Uma pesquisa de grande alcance sobre a coleta seletiva no Brasil revelou que os motivos para separar resíduos recicláveis variam conforme idade, renda e escolaridade. O estudo, com 4.419 participantes de 11 municípios em diferentes regiões do país, mostrou que os jovens priorizam a preservação ambiental, enquanto idosos e pessoas em situação de vulnerabilidade tendem a valorizar os impactos sociais da reciclagem, como a geração de renda e a limpeza urbana.

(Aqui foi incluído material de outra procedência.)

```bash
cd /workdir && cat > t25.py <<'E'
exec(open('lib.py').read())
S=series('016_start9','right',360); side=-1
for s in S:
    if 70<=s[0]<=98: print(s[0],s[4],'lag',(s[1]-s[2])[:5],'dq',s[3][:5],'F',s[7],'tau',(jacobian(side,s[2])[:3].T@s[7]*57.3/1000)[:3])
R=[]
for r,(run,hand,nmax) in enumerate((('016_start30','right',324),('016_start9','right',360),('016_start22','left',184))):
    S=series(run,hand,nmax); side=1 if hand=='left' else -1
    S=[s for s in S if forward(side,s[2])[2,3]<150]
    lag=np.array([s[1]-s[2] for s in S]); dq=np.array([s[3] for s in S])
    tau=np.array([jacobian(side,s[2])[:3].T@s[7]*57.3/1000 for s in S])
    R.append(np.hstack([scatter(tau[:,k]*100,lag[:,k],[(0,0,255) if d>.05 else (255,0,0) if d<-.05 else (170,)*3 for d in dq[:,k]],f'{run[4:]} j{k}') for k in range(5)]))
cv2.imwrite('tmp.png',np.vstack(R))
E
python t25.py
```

A iniciativa é do Instituto Recicleiros, em parceria com o Neper/USP e apoio da empresa SIG. Os dados, apresentados no Congresso Brasileiro de Engenharia Sanitária e Ambiental de 2025, representam mais de 670 mil brasileiros de cidades atendidas pelo Programa Recicleiros Cidades.
Reciclagem no Brasil
Motivações gerais
- 50,8%: reciclam para proteger o meio ambiente
- 17,7%: apontam a limpeza urbana como principal motivação
- 14,1%: destacam a recuperação de materiais
- 11,5%: citam a geração de renda para catadores
Influência da idade
- Jovens (18 a 25 anos): 56,1% motivados por questões ambientais
- Idosos (mais de 83 anos): 28,6% indicam o meio ambiente como prioridade; 28,6% valorizam a limpeza urbana; 22,9% mencionam a renda de catadores
Influência da renda
- Renda entre 12 e 20 salários mínimos: 60% reciclam por preocupação ambiental
- Renda de até 1 salário mínimo: 43,8% motivados pelo meio ambiente; 22,6% citam a limpeza urbana; 14,7% indicam a geração de renda como motivação
Influência da escolaridade
- Pós-graduados: 59,2% citam o meio ambiente; 3,9% mencionam geração de renda para catadores
- Sem instrução: 33,7% motivados por questões ambientais; 31,7% valorizam a limpeza urbana; 18,3% destacam o fator econômico
Influência da localização geográfica
- Não há padrão regional fixo
- Três Rios (RJ): maior número de pessoas que não souberam ou não quiseram responder
- Guaxupé (MG) e Piracaia (SP): destaque para a motivação ambiental na reciclagem
A principal conclusão dos pesquisadores é clara: para avançar na coleta seletiva, o Brasil precisa investir em políticas públicas mais sintonizadas com os perfis sociais e culturais de cada comunidade, fortalecendo a educação ambiental e promovendo uma economia circular mais inclusiva.